最初は戸惑いましたが、この入れ子状の並列システムの現象は、どこまでがそうなのかはわかりませんが、私にとっては美しいものです。先ほども言いましたが、私はパーツを神聖な存在と考えるようになりました。パーツはセルフを内包しており、セルフの愛と慈しみを受けるにふさわしい存在なのです。キリスト教に話を戻すと、これは、人は神のイメージで創造され、神の愛を受けるに値するという考えと平行しているようです。もし、人が重荷を降ろして、自分の本質に変容し、より大きな何かと再びつながったことを感じられるなら、なぜパーツにもキリスト教と同じことができないのでしょうか?
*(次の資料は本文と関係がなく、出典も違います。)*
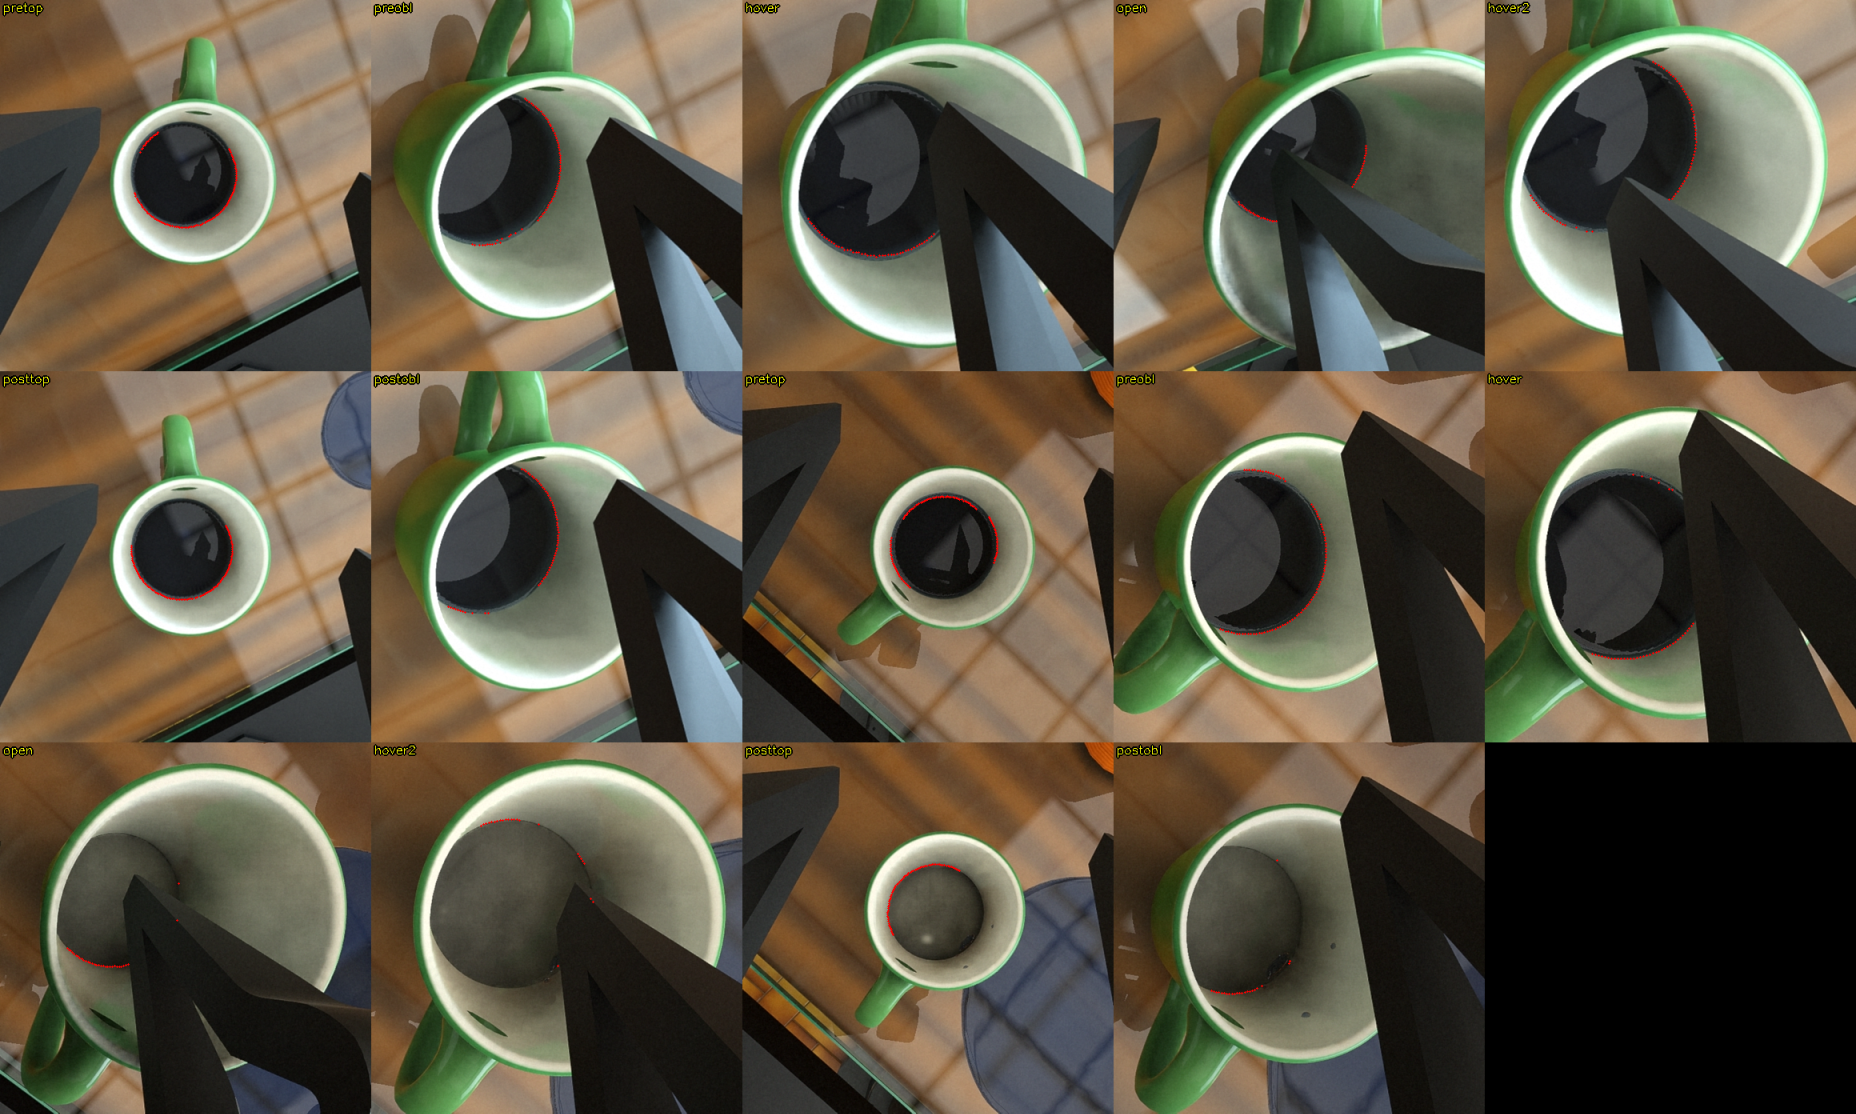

ミシシッピ州ジャクソンにある改革派神学大学院で数年間IFSのトレーニングを行いましたが、学生はみな福音派のキリスト教徒でした。私は彼らに「人は基本的に善である」と言うことを知っていたので、「人は基本的に悪である」と議論することを期待していましたし、実際、そのような議論もありました。私は、「聖書には、人は神のかたちに創造されたと書いてあるのではありませんか」と尋ねました。彼らはこう答えました。「ええ、そうです。でも、それはこの小さな種に過ぎず、この原罪によって覆い隠されているのです」。そこで私は、"原罪を重荷と訳せば、同じ言葉を話していることになる "と言ったんです。彼らの教授であるビル・リチャードソンは、それをうまく要約してくれました。「あなたがここでやろうとしていることは、なんとなくわかるよ。イエスが外の世界でやったことを、自分の中でやれということなんだ。つまり、イエスは外の世界の流浪の民に同情と好奇心と配慮を持って行き、ハンセン病患者、貧しい人々、追放された人々を癒したのです。
話を点に戻すと、もし私たち一人ひとりが、そして私たちの各パーツが、自分自身と再びつながることを切望している「セルフ」の一部を含んでいるとしたらどうでしょう?私たちが他の人々や地球、そしてセルフとのつながりを感じられるように、セルフの一部を解放し、信頼できるようにすることで、私たちはこの神聖な再接続という大きなプロジェクトに貢献しているとしたらどうでしょう?これこそが、IFSがスピリチュアルな探求者たちに提供するものだと思うのです。私たちの悟りは、自分勝手なパーツを見捨てずに、パーツたち全員を参加させることで、より明るく、より持続的なものになるのです。私たちのパーツは、私たちが「セルフ」につながりたいと願うのと同じように、「セルフ」とのつながりを求めています。